Александр сын Сороки Григорьев»
«Дорогой наш Сашатка, кланяется тебе сестрица твоя Катюха, пишущая по просьбе маменьки, и она тоже кланяется, также братец Костя, и все, кто тебя знает и любит. Мы живем неплохо, чего и тебе желаем. Маменька и я шьем на заказ, тем и кормимся, а еще сажали картошку, и она уродилась крупная, жили на ней всю зиму, прикупали мало, разве что у соседей молоко и сметану, мясо, конечно, бывает редко, а на Пасху разговлялись курятинкой. Из соседей померли токмо бабушка Васильевна, да жена у кузнеца Прохора, да еще дочка у Матвеевых после лихоманки. А зато народилось о прошлом годе ребятишек восемь в селе, и уже всех крестили. По весне приезжала к господам в гости дочка ихняя, Лидия Николаевна Милюкова, а по мужу Сафонова, так и к нам зашла повидаться, ведь она же крестная Кости, как ты сам знаешь. Добрая такая, оченно внимательная, денег нам давала, маменька вначале отказывалась, но потом взяла. Вместе ходили на папенькину могилку. Куст сирени над ним уж расцвел, и благоухание было прямо как в раю. Лидия Николаевна горько плакала, говорила, что любила его как родного и всегда восхищалась его талантом. Не побрезговала выпить с нами чаю. Спрашивала о тебе. Сбегали за Костей, он пришел, целовал ей ручки, говорил, как папенька много ему рассказывал про нее, о ее доброте и сердечности. Снова все всплакнули, но не горько, а уже просветленно и легко. Дай ей Бог здоровья и радостей в жизни! А потом пришла от тебя радостная весточка, что ты жив-здоров, учишься прилежно и в июне собираешься нас проведать. Маменька-то кажный божий день вспоминает, ждет тебя не дождется. Приезжай скорее! Очень тебя любим. Низкий тебе поклон.

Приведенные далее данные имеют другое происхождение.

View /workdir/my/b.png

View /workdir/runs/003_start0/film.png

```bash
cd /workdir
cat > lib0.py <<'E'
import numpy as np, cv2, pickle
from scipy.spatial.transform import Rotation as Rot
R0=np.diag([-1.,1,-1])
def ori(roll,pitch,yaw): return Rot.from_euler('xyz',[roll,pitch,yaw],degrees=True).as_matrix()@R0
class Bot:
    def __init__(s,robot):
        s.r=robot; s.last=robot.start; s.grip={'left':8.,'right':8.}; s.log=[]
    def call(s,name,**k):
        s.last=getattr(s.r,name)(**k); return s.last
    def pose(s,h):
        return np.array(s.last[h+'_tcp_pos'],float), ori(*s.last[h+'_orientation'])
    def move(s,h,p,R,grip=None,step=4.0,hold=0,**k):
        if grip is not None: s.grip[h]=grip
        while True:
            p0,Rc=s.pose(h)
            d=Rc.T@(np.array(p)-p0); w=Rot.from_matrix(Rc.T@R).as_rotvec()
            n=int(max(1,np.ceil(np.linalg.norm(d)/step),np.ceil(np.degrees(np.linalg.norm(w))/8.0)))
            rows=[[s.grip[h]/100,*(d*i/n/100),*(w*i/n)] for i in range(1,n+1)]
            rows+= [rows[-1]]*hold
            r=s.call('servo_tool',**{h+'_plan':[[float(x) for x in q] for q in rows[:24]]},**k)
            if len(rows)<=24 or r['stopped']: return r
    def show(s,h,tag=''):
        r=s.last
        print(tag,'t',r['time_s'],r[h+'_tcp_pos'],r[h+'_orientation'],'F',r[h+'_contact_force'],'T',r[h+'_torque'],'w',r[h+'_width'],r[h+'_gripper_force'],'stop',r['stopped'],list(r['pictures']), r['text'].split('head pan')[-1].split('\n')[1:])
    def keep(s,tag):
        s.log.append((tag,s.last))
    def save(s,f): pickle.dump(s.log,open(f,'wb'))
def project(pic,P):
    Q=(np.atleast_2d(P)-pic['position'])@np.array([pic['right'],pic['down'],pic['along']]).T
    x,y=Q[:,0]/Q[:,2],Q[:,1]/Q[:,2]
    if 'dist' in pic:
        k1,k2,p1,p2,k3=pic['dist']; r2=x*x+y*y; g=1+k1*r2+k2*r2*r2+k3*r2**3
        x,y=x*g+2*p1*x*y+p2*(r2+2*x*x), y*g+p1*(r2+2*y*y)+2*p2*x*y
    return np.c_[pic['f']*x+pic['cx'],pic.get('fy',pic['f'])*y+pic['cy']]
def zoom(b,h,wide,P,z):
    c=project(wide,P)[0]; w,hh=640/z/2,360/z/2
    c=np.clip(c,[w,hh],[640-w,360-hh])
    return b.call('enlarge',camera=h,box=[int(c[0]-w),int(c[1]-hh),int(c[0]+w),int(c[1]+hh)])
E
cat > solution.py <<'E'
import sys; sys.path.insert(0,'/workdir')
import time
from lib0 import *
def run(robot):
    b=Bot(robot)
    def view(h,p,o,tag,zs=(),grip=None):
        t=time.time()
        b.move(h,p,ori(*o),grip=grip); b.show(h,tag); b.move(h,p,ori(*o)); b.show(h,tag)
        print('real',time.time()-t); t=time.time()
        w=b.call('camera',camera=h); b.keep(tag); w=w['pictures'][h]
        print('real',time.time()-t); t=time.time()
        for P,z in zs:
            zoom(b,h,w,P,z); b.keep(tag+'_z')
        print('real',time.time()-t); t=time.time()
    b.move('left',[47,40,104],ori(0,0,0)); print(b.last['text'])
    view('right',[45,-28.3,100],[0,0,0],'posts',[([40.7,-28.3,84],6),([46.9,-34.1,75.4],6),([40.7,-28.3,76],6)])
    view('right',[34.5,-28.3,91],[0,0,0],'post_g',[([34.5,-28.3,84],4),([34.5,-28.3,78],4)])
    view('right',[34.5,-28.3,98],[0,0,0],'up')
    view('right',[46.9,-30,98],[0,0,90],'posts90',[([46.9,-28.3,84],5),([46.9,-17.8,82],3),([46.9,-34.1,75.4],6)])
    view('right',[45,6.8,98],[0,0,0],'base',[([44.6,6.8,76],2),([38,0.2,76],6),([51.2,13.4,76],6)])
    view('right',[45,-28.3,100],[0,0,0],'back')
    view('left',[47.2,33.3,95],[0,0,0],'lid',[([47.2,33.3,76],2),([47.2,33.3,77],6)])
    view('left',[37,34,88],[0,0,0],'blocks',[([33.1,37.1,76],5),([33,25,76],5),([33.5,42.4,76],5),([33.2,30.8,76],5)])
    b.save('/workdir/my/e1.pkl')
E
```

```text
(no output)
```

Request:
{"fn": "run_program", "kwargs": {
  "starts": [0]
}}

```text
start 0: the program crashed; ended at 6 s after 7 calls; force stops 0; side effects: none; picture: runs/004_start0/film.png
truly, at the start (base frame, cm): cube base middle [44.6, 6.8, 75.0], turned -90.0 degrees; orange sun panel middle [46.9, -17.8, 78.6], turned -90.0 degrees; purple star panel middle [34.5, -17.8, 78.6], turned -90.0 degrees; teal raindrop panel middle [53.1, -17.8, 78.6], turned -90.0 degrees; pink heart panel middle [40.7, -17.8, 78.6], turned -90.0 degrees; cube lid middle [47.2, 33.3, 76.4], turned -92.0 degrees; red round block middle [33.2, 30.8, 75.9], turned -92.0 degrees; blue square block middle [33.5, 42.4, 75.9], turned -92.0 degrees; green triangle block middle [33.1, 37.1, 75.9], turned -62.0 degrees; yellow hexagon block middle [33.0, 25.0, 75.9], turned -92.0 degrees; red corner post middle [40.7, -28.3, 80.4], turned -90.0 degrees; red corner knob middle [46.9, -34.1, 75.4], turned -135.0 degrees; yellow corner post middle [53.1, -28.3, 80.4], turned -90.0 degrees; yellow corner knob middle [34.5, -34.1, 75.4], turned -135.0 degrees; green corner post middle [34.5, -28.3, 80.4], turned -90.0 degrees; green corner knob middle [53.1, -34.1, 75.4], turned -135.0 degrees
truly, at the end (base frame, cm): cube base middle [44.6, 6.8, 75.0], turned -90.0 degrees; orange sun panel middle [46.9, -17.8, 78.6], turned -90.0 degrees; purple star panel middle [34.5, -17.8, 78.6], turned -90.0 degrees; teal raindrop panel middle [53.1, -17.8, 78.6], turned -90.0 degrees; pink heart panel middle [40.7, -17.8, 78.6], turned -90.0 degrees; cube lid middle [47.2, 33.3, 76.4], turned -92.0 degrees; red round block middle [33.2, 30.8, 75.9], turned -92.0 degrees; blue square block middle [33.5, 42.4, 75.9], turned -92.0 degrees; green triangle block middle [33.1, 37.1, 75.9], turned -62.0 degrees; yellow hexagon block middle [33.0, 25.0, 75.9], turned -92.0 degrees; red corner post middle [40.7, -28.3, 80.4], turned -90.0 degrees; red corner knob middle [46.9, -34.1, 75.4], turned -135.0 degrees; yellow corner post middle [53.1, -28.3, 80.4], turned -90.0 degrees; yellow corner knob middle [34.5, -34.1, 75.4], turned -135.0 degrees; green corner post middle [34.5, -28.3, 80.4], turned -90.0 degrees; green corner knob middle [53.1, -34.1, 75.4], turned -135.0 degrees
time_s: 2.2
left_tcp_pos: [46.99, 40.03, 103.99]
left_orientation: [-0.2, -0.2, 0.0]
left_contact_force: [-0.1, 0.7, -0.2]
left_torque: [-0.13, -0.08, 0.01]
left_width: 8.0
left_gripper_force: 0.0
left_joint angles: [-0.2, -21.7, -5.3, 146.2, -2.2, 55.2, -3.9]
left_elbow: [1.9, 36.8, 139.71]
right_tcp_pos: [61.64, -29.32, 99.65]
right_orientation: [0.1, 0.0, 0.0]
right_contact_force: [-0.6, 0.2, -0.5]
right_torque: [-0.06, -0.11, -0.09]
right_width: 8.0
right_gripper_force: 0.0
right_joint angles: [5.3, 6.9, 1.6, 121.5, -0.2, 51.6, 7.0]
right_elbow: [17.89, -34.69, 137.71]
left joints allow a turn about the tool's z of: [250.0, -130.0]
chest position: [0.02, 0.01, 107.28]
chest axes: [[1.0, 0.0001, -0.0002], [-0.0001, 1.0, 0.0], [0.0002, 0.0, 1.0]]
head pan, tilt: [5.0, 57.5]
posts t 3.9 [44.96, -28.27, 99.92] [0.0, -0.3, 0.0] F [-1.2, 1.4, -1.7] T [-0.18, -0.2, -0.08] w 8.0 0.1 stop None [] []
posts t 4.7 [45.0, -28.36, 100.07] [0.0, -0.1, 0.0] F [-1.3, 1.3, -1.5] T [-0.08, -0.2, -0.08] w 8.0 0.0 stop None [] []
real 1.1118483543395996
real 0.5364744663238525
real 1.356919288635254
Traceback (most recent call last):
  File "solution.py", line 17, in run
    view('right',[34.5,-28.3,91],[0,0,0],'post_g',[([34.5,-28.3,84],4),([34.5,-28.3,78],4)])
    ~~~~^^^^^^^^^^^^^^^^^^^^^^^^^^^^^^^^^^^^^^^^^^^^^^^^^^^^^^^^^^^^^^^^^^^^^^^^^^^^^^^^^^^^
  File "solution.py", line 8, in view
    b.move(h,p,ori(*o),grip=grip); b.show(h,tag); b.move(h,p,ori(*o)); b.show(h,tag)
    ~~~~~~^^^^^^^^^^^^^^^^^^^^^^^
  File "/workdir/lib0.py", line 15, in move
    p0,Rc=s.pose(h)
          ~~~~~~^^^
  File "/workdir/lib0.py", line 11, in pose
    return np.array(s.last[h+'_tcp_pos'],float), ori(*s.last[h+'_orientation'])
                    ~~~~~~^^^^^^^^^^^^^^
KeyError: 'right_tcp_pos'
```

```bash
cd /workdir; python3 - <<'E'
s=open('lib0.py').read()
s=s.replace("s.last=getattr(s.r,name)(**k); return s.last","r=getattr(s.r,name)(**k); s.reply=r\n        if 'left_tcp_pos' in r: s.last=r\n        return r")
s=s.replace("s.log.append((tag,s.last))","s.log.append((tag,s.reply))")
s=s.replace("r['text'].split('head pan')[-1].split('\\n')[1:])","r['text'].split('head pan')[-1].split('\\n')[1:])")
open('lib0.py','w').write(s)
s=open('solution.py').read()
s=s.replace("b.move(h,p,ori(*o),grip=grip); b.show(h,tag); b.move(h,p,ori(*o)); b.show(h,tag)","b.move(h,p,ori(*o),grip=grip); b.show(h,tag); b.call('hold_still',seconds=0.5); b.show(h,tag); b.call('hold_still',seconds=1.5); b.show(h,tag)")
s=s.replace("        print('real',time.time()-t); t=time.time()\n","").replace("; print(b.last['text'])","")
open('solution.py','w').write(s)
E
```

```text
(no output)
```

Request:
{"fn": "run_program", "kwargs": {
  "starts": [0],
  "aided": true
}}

Любящие тебя маменька, Костя, Катюха».
Получил Сашатка письмо от сестры в последних числах мая, в самый разгар выпускных экзаменов за второй курс обучения, и не смог ответить сразу (да и что отвечать, если скоро должны увидеться?), и не очень проникся словами о визите Милюковой-Сафоновой (ах, не до нее!), как вбежал Антонов и, размахивая руками, сообщил:
— Ты вот тут сидишь, ничего не знаешь, а к тебе там внизу барыня приехали.
— Господи Иисусе, что за барыня?
— Да не знаю, мелкая такая, от горшка два вершка, но глаза жгучие, точно угольки.